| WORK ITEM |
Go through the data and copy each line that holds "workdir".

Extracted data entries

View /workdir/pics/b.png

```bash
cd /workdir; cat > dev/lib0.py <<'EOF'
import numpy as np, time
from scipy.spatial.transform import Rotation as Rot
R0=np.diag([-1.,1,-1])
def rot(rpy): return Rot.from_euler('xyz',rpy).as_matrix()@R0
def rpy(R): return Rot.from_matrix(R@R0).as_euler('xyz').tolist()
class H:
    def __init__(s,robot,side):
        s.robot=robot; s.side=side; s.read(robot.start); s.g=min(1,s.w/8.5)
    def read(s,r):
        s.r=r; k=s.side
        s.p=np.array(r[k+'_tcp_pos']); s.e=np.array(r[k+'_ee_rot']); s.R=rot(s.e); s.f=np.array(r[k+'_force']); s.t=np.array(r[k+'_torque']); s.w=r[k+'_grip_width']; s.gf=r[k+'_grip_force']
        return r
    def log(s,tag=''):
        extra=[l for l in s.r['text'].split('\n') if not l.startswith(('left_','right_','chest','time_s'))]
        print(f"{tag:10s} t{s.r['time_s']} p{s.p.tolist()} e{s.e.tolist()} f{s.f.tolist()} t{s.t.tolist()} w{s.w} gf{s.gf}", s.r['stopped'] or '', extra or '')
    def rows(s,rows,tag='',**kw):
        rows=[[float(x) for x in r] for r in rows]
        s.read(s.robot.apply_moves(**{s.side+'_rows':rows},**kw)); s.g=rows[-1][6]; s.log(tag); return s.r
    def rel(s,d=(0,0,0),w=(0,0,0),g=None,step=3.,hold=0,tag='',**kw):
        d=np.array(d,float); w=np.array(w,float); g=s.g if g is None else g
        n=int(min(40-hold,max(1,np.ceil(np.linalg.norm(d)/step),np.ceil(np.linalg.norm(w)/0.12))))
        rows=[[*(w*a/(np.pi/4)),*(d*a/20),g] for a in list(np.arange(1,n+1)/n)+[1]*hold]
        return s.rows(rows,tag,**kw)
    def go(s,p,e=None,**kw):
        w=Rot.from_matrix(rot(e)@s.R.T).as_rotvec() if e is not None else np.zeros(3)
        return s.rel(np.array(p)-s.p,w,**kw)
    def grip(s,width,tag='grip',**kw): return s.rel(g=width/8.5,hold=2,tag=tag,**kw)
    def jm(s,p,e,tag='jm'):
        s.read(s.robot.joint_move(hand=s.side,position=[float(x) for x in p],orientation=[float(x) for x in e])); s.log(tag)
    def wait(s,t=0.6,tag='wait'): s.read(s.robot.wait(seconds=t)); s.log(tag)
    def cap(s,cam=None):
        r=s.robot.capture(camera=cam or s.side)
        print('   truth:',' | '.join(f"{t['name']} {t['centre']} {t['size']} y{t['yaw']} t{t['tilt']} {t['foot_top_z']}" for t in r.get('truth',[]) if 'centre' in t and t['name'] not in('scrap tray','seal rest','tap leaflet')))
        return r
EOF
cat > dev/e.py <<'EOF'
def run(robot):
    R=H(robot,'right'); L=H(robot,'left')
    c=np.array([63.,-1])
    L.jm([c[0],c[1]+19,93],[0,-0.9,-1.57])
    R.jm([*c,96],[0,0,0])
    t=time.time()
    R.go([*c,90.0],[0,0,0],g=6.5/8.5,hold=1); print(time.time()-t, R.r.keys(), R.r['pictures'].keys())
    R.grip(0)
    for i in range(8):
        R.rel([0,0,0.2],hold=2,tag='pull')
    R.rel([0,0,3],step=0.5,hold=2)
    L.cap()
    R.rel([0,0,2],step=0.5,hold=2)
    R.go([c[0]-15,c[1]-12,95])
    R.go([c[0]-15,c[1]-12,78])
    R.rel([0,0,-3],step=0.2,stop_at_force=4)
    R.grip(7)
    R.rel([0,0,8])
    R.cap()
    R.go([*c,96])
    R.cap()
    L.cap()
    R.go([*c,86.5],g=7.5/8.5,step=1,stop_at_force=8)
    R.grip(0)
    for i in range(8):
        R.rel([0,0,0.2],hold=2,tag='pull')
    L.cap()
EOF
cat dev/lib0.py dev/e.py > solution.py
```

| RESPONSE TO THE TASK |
View /workdir/pics/b.png
cd /workdir; cat > dev/lib0.py <<'EOF'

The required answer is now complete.